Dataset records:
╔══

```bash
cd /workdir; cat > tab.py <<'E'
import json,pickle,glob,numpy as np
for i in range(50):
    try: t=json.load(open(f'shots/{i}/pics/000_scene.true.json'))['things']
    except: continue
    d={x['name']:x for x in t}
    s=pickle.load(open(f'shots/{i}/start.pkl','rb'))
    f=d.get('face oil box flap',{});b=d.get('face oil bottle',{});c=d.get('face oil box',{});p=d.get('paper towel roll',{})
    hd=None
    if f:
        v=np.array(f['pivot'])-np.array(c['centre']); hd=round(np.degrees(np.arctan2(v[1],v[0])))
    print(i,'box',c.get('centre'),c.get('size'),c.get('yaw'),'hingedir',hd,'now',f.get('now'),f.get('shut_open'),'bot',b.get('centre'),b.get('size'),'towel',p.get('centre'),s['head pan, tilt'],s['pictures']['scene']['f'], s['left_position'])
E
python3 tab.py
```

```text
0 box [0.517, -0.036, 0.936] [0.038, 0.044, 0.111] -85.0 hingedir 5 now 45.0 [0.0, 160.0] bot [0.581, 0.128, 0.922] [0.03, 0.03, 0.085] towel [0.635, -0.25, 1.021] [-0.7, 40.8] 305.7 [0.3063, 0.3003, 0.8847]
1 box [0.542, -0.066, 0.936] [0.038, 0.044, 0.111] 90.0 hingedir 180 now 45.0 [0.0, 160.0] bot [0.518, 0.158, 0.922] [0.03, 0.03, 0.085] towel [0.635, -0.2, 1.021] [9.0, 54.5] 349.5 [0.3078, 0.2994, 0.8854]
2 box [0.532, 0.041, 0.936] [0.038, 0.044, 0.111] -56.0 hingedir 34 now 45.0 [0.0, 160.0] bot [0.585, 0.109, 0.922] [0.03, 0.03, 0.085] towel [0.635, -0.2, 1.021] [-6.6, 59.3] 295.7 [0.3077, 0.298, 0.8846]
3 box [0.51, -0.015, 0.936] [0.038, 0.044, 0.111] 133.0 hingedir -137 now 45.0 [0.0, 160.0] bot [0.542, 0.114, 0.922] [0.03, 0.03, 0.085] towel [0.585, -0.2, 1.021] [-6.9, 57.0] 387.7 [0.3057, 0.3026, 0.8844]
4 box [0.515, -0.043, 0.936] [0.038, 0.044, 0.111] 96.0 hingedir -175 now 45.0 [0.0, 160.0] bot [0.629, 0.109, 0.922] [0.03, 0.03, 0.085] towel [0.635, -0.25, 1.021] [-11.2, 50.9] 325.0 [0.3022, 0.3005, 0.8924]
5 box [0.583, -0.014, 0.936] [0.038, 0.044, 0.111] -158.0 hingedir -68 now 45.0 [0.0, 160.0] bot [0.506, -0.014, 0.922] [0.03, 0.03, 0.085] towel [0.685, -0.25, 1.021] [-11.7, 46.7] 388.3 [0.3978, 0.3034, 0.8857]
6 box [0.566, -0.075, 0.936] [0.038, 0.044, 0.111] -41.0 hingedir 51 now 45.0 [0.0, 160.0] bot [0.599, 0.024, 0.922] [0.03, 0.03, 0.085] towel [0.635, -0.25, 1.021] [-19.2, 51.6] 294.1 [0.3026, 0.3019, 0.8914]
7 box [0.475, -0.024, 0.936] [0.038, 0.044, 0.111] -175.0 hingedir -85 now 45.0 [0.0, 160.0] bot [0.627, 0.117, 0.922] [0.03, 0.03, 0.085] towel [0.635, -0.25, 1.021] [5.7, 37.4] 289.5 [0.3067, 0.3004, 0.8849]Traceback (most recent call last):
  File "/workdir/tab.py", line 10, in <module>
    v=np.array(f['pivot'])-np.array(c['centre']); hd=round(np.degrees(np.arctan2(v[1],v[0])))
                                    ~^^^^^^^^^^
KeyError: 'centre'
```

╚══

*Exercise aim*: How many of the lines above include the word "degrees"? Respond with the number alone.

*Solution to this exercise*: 2